Salah satu pengiat lingkungan, yang rumahnya tidak jauh dari pohon randu tersebut, Maher Dharma Wijaya, menuturkan bahwa ia mendapatkan cerita dari ayahnya, yangmana ayahnya juga mendapatkan dari kakeknya, mengatakan bahwa pohon randu itu sudah ada dan sebesar sekarang ini.
"Sejak jaman saya, pohon randu itu sudah ada dan sudah sebesar itu," ucap Maher dengan bahasa jawa menirukan apa yang diucapkan sang ayah yang kini usianya sudah sekitar 70 tahun.
Pohon randu alas, yang akan ditebang karena dianggap sudah mati. (FOTO: Hermanto/ TIMES Indonesia)
Menurut pengamatan Maher, yang pernah menanam dan merawat lebih dari 50 jenis pohon beringin di kawasan Menoreh dan beberapa pegunungan lainnya, menjelaskan bahwa pohon randu itu memiliki 4 siklus hidup dalam 1 tahun.
"4 bulan berdaun, 4 bulan rontok dan 4 bulan mengering, saat mengering inilah banyak yang menganggap pohon itu telah mati, sebenernya tidak," tegasnya.
Kali ini Maher memang menemukan keanehan dalam siklus hidup pohon randu tersebut. Selama ini ia belum pernah menjumpai pohon randu itu sampai sangat kering dan kulit kayunya mengelupas cukup banyak.
"Setelah saya amati dan saya tanyakan ke beberapa ahli, ternyata pohon randu itu sedang sakit, namun belum mati," imbuhnya.
Untuk menjaga agar tetap hidup, Maher rela menyirami pohon randu itu. Ia dibantu Aan, yang merupakan kakak sepupunya berupaya agar pohon itu tetap hidup dan tetap menjadi ikon di desanya.
Hampir 2 bulan, ia dan Aan dengan sukarela merawat pohon itu.
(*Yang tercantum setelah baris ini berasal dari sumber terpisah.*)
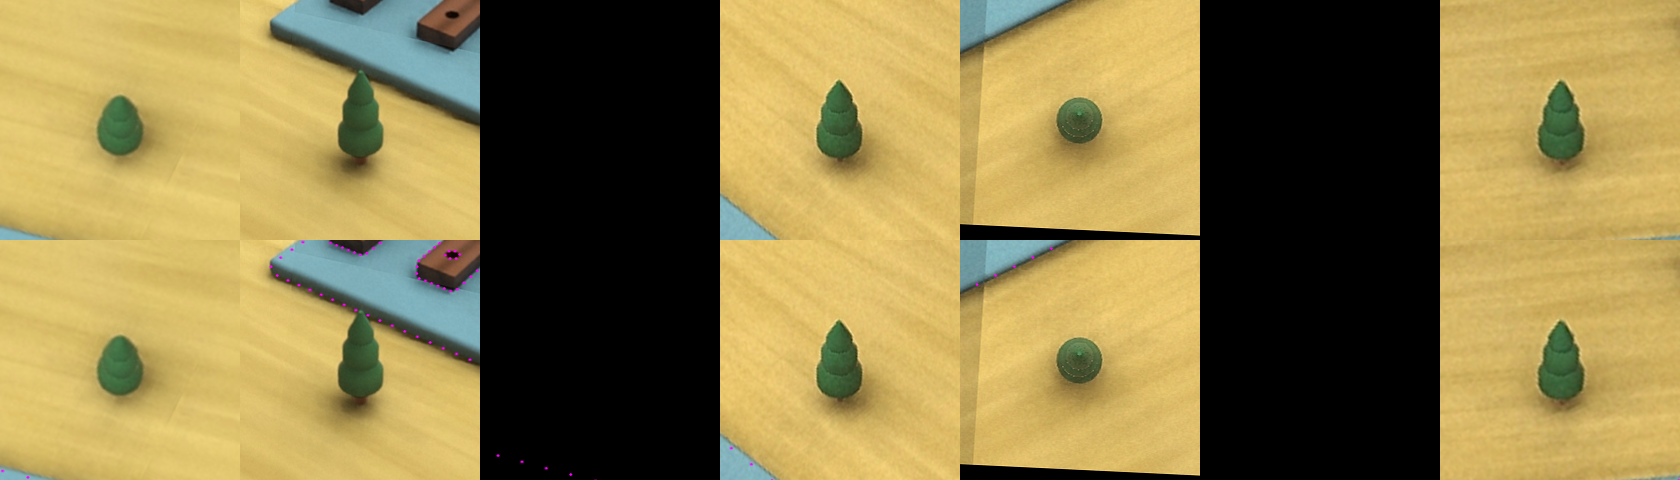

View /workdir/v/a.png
Beberapa pupuk organik yang ia perolehan dari para ahli tanaman, juga ia aplikasikan.
"Saya dan Aan, bergantian untuk saling merawat, kalaupun akhirnya nanti jadi ditebang, minimal saya pernah melakukan yang terbaik untuk pohon itu," katanya kepada TIMES Indonesia (Kamis, 15/1/2026).
Tidur di Bahwan Pohon
Untuk mendapatkan kepastian apakah pohon randu itu masih hidup seperti yang disangkakan, Maher rela 2 kali tidur di bawah pohon itu. Ia mencoba mencari jawaban dari alam.

"Saya memang tidak tahu dunia mistis, tapi saya yakin pohon itu bisa menjawab apa yang saya rasakan dan saya tanyakan kepada pohon itu, akhirnya beberapa hari kemudian, saya menemukan 3 tunas pohon randu di bawahnya, dan 1 tunas menempel di pohonnya. Ini menjadi bukti kuat bahwasanya pohon itu menjawab pertanyaan saya, sekaligus menjadi bukti bahwa pohon belum mati," tegas Maher.
Saat pertama kali ditebang, pohon randu yang memiliki tinggi sekitar 30 meter itu juga mengeluarkan getah berwarna merah yang menyerupai darah. Maher menerangkan bahwa itu juga merupakan bukti masih adanya kehidupan.
Getah berwarna merah yang menyerupai darah, keluar saat sebagian batang pohon ditebang. Hal ini sebenarnya proses alamiah, sebagai salah satu tanda bahwa sebuah pohon masih hidup.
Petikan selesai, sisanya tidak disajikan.